Alors, quelle est la suite ? Les observateurs de l’industrie évoquent une réorientation fondamentale : passer de l’évasion fantaisiste à une utilité pratique.

« Le succès du métaverse dépendra de son intégration, pas de son isolement », insiste Karagyaur. « Il ne continuera de croître que là où il complète les industries existantes, pas là où il cherche à les remplacer. La prochaine étape de la technologie numérique ne sera pas d’échapper à la réalité — mais de l’améliorer elle-même. »

Herman Narula, fondateur et CEO d’Improbable, résume cette idée : « L’innovation axée sur la valeur sauvera le métaverse. Au-delà des visuels éblouissants, les utilisateurs doivent en retirer une valeur pratique. Le métaverse a toujours représenté quelque chose de plus profond et ancré dans la réalité, basé sur le besoin fondamental des gens d’auto-actualisation. »

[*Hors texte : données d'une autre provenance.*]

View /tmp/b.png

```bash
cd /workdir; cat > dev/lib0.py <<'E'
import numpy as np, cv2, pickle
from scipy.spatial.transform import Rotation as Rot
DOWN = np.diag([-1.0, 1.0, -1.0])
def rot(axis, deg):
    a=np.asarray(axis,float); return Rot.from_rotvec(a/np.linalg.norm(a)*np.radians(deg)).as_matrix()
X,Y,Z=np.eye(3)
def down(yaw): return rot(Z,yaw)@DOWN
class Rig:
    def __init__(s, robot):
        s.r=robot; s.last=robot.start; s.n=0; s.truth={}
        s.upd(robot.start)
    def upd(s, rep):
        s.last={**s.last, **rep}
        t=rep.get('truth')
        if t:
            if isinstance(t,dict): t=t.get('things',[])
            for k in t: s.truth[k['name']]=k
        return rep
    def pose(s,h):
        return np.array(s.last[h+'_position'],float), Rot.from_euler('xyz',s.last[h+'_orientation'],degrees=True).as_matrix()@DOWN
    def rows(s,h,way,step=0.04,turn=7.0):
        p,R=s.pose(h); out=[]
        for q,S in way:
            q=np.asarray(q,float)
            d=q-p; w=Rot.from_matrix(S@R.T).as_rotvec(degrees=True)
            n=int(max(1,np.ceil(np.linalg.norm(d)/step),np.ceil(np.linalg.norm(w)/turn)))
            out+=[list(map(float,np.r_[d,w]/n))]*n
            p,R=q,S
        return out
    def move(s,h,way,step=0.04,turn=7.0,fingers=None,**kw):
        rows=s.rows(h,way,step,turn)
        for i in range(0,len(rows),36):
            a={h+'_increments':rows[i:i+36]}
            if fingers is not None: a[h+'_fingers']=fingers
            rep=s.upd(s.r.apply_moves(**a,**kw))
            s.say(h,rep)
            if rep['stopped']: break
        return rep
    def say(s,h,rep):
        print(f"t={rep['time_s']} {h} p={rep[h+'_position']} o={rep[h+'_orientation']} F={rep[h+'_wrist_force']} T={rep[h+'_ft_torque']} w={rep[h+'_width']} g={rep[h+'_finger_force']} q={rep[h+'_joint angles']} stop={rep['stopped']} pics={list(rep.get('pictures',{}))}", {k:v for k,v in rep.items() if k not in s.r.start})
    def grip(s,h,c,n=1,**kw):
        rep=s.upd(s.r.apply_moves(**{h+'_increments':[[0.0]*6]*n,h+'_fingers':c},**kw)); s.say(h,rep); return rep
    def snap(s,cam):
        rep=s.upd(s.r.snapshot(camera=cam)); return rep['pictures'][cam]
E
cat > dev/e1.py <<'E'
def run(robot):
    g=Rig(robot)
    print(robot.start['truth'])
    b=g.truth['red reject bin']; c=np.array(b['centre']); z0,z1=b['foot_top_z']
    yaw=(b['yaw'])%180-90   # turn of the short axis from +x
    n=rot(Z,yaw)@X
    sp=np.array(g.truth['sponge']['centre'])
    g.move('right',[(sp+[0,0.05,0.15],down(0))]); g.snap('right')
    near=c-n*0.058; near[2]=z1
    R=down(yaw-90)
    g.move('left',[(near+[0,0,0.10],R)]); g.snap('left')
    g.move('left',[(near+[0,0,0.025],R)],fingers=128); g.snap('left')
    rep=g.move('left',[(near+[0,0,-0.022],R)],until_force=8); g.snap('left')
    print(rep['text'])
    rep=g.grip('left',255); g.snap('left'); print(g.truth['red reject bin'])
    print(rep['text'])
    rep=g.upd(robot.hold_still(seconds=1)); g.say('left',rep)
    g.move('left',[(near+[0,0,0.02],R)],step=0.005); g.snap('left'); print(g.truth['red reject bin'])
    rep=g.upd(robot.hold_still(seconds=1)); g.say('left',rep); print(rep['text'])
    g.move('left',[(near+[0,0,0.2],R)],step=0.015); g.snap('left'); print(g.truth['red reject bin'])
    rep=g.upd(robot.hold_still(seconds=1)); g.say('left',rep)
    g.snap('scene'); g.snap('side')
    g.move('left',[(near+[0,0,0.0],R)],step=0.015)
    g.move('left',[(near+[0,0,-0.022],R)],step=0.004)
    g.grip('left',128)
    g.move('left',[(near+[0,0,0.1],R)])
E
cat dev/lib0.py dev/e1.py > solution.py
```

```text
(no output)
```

Les jeunes générations illustrent déjà cette tendance. Les adolescents passent beaucoup de temps sur Minecraft, Roblox et Fortnite, s’engageant dans des expériences virtuelles de plus en plus sophistiquées, des économies virtuelles, et même des emplois virtuels. Ils ne cherchent pas à s’échapper — ils cherchent des opportunités et de la communauté.

Karagyaur ajoute une possibilité intrigante : « L’IA pourrait considérablement améliorer la création de mondes virtuels et la personnalisation des utilisateurs. À mesure que l’IA générative progresse, elle pourrait accélérer le développement du métaverse plutôt que le remplacer. La convergence du contenu généré par l’IA avec des plateformes immersives pourrait débloquer les défis de scalabilité qui ont freiné les premières tentatives de métaverse. »

L’histoire du métaverse, alors, n’est pas celle d’un échec total. C’est plutôt une histoire de recalibrage : des survivants qui se concentrent sur une utilité réelle, l’interopérabilité et la gouvernance communautaire plutôt que sur le contrôle des entreprises. Ce qui est arrivé au pari de Zuckerberg de $46 milliard était une discipline du marché — éliminant impitoyablement la hype, récompensant la substance, et remodelant un concept en quelque chose de potentiellement durable. La réussite ou l’échec final du métaverse dépend entièrement de la priorité que donneront les bâtisseurs à la création de valeur authentique plutôt qu’aux récits spéculatifs.